Haftar’s three year long campaign to remove Islamist-Jihadist forces from Benghazi has been successful. It has been protracted because of the nature of guerrilla warfare in cities.Those interested in what is a relatively modern military problem will find this paper worth reading. It has also been hampered by Haftar’s lack of a navy thus allowing reinforcements and supplies to reach the militants from Misrata, across the Gulf of Sirte. Benghazi now has a relatively stable municipal government led by its acting mayor, Abdelrahmen el-Abbar. The Abbar family is prominent in the Awaquir tribe. The Awaquir is one of the nine  Sa’adi tribes and its homeland surrounds Benghazi. Hafter must be concerned that pockets of militants remain in Benghazi’s Sabri and Suq al-Hout districts.  His Libyan National Army spearheaded by experienced special force launched an attack on militants in these two districts on 8th May 2017.

Particularly interesting now is the Shura Council of Benghazi Revolutionaries. In my view this body has Ansar Sharia as its mainstay and is likely to be allied to Al Qaeda in the Islamic Maghreb. It is its connection with the Benghazi Defence Brigades which must trouble Haftar. They were formed under the banner of Sheik Sadiq Ghariani and appear to be based in or near Misrata. This unit was strong enough to take Haftar’s forces unawares and evict them briefly from the important Oil Crescent facilities of Ben Jawad and Nuflia. It is also supported by the Muslim Brotherhood and thus by ‘political Islam’.

Is Khalifa Haftar strong enough to rule Libya? He has repeatedly stated that he does not wish to do so. Should he attempt to do so he may not receive sufficient international support. I have drawn attention to only some of those who pose a danger to him in his own back yard.  There are many more obstacles in the way of a settlement in Libya. However, Haftar must be counted amongst those who may achieve a solution. Of note is the spate of ambassadors who have visited him in recent weeks.  They are Ambassadors Peter Millet of the UK, Brigitte Curmi of France, Guiseppe Perrone of Italy and Eric Strating of Holland. The UN Special Envoy to Libya, Martin Kobler, also visited recently. It is my view that Haftar will not have compromised on  his clear and determined claim to the command of all Libya’s armed forces. We will see how all this works out soon.

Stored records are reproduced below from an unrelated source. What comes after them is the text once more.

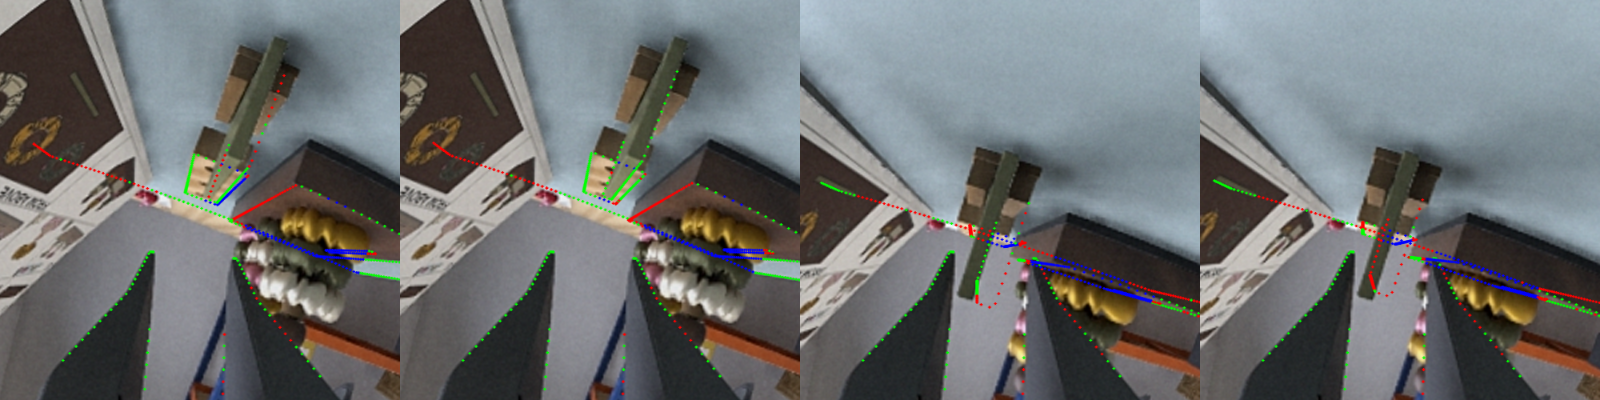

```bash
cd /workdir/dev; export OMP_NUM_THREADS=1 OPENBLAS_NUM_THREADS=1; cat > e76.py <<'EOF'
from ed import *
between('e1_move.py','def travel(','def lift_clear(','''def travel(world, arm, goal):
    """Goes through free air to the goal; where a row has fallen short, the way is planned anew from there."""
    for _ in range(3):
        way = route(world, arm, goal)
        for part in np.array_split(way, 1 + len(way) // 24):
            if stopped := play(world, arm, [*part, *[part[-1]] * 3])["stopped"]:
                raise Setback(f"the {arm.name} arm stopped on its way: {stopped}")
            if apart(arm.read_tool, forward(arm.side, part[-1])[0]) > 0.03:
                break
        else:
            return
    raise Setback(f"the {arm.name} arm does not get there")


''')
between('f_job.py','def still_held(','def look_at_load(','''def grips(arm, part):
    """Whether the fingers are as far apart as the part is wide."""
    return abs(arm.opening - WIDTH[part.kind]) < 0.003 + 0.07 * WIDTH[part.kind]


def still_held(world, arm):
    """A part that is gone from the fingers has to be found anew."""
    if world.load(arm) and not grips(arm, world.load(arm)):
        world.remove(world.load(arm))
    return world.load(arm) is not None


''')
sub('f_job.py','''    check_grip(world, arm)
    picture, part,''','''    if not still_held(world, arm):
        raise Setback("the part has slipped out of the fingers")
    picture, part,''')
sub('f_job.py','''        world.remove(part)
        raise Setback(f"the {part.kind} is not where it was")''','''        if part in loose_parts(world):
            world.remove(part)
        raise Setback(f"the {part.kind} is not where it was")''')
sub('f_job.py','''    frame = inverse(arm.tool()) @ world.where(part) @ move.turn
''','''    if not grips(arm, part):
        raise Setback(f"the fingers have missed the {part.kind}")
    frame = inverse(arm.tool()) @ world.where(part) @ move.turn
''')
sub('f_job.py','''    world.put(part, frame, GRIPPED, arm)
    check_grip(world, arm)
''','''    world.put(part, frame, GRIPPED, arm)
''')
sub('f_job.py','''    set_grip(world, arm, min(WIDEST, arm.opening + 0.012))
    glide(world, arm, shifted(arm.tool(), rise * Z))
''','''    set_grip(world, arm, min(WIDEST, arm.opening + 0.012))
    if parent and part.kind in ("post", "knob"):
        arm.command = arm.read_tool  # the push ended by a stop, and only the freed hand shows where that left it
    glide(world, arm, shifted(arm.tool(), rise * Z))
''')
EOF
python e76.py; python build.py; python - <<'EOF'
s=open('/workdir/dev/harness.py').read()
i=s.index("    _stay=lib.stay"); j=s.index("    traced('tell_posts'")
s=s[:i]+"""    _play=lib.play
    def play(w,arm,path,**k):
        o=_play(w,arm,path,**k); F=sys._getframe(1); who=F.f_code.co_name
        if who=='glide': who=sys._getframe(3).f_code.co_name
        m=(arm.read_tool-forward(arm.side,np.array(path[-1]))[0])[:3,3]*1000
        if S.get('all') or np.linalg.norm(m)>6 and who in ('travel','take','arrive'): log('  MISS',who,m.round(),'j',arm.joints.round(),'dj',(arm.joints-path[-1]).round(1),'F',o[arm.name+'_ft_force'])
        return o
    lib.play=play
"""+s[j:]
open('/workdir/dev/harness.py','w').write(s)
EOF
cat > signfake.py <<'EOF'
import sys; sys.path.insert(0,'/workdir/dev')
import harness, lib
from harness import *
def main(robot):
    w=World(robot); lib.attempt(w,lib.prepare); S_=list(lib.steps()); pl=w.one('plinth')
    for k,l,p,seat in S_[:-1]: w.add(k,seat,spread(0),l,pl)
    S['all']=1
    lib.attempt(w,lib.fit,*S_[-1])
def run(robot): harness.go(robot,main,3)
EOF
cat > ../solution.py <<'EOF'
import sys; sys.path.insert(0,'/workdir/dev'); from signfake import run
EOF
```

WHAT WILL FIELD MARSHAL KHALIFA HAFTAR DO NEXT? (Further notes added 13th June 2017)

Field Marshal Khalifa Haftar’s forces are now in possession of the Brak Al-Shatti and Jufra airbases in Southern and Central Libya. Effectively they took them from the Misuratan based 13th Brigade and Mustafa Al-Sharksi’s Benghazi Defence Brigade which had deployed ruthless tactics. The 13th Brigade is said to have withdrawn to its base in Misurata and the Benghazi Defence Brigade to Sabratha to the west of Tripoli.

Once Haftar’s advance troops have made the airfields safe, cleared their approaches and organised the logistics, he will be able to position his warplanes within striking distance of Misurata and Tripoli. He can also use his transport aircraft to ferry in material and reinforcements to build up a strong foothold in Central Libya. This shifts his strategic outlook considerably but it gives Haftar a new set of political and tribal considerations peculiar to the South and West of the country.

Let us look at it now from the tribal point of view. Brak al-Shati is in the territory of the Magarha tribe to which belonged Abdulbaset al-Magrahi, the convicted Lockerby bomber. Notable amongst the tribe’s sons is Abdulla Senussi, Gaddafi’s brother in law and intelligence supremo and Major Abdessalam Jalloud, Gaddafi’s sometime second in command.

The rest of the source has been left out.